Using the Pipeline plugin in Jenkins 2.x, how can I access a Groovy variable that is defined somewhere at stage- or node-level from within a sh step?

Simple example:

node {
    stage('Test Stage') {
        some_var = 'Hello World' // this is Groovy
        echo some_var // printing via Groovy works
        sh 'echo $some_var' // printing in shell does not work
    }
}

gives the following on the Jenkins output page:

[Pipeline] {
[Pipeline] stage
[Pipeline] { (Test Stage)
[Pipeline] echo
Hello World
[Pipeline] sh
[test] Running shell script
+ echo

[Pipeline] }
[Pipeline] // stage
[Pipeline] }
[Pipeline] // node
[Pipeline] End of Pipeline
Finished: SUCCESS

As one can see, echo in the sh step prints an empty string.

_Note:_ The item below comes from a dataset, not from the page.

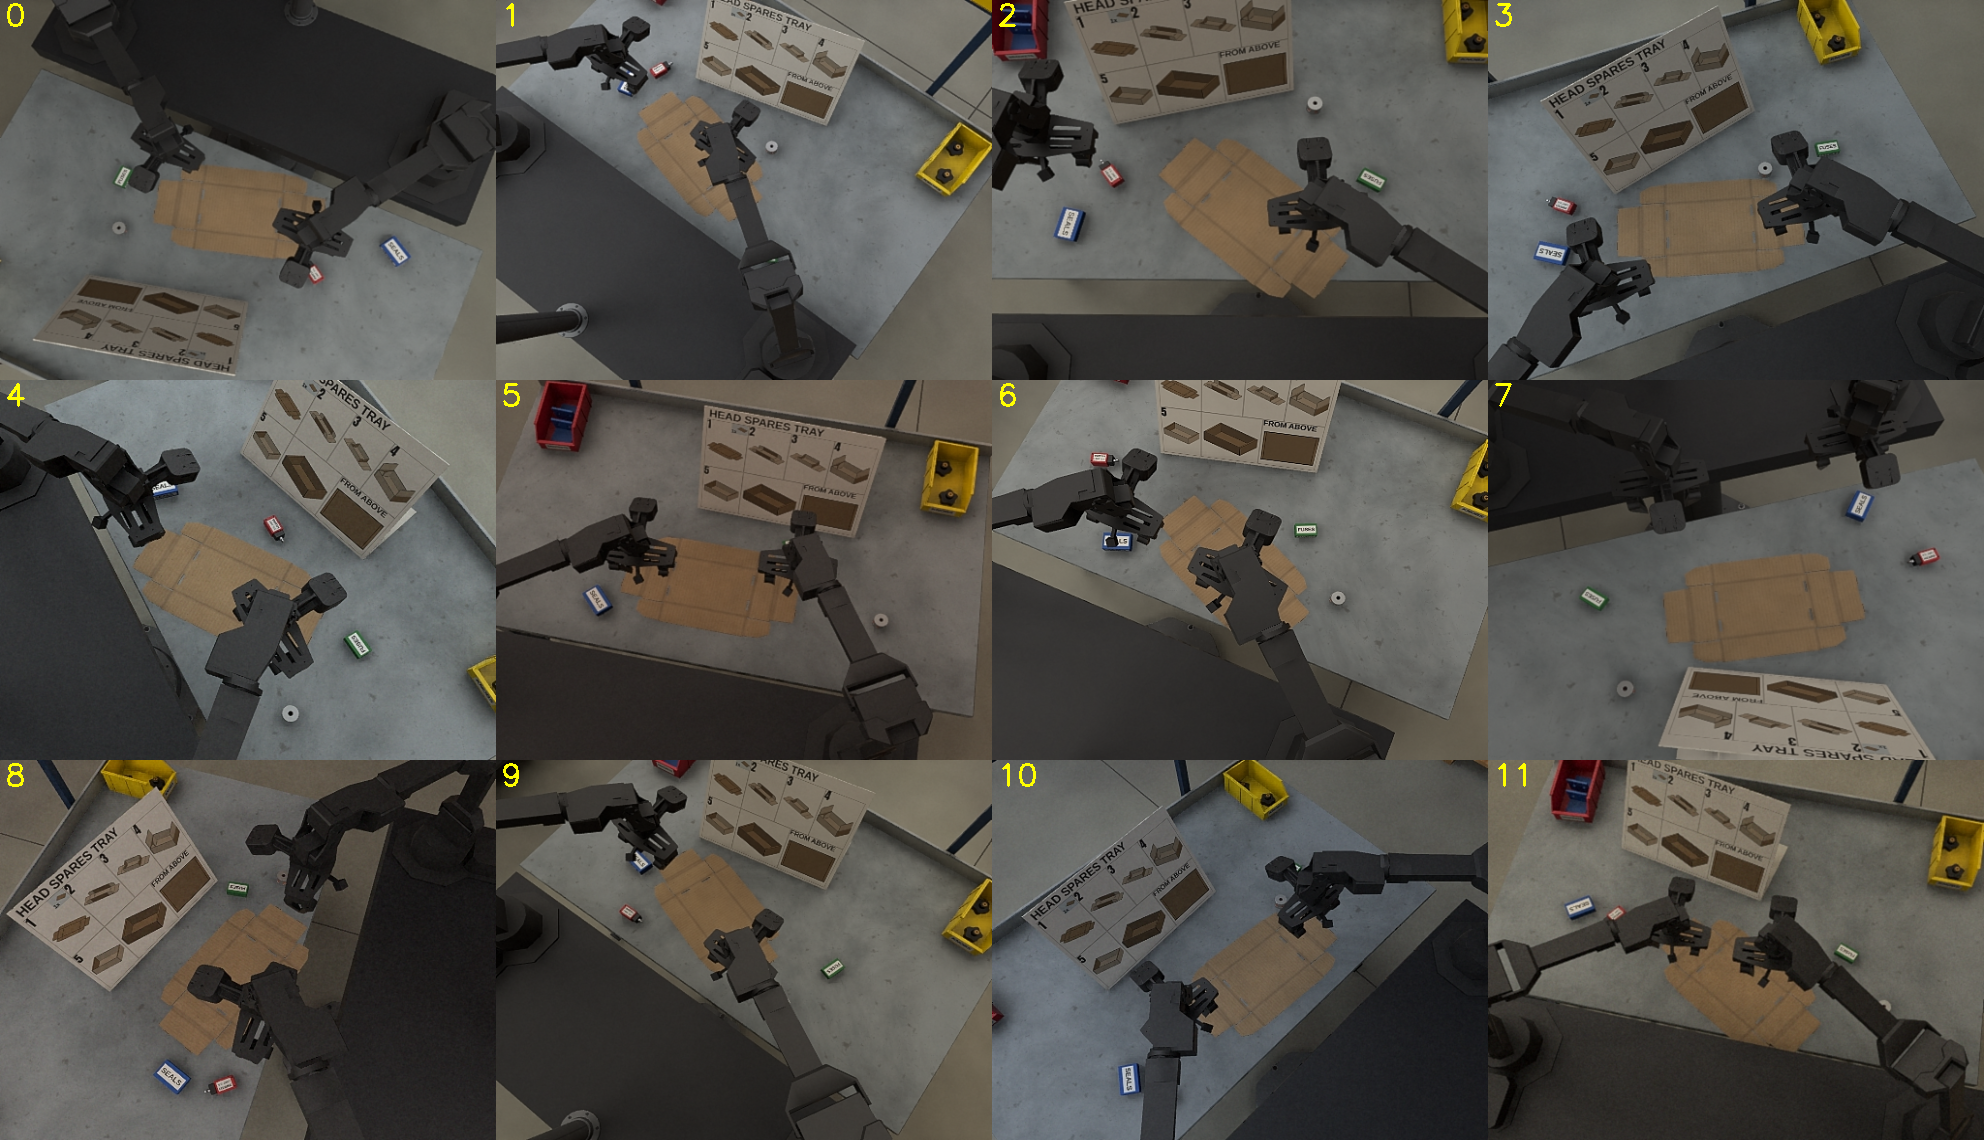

A work-around would be to define the variable in the environment scope via

env.some_var = 'Hello World'

and print it via

sh 'echo ${env.some_var}'

However, this kind of abuses the environmental scope for this task.

Upvotes: 68

Views: 156957

Answers (5)

akshay_sushir
akshay_sushir

Reputation: 1891

This is extension to @Dave Bacher's answer. I'm running multiple shell command in Groovy file & want to use output of one shell command to the next command as groovy variable. Using double quotes in shell command, groovy passes variable from one to another command but using single quotes it does not work, it returns null.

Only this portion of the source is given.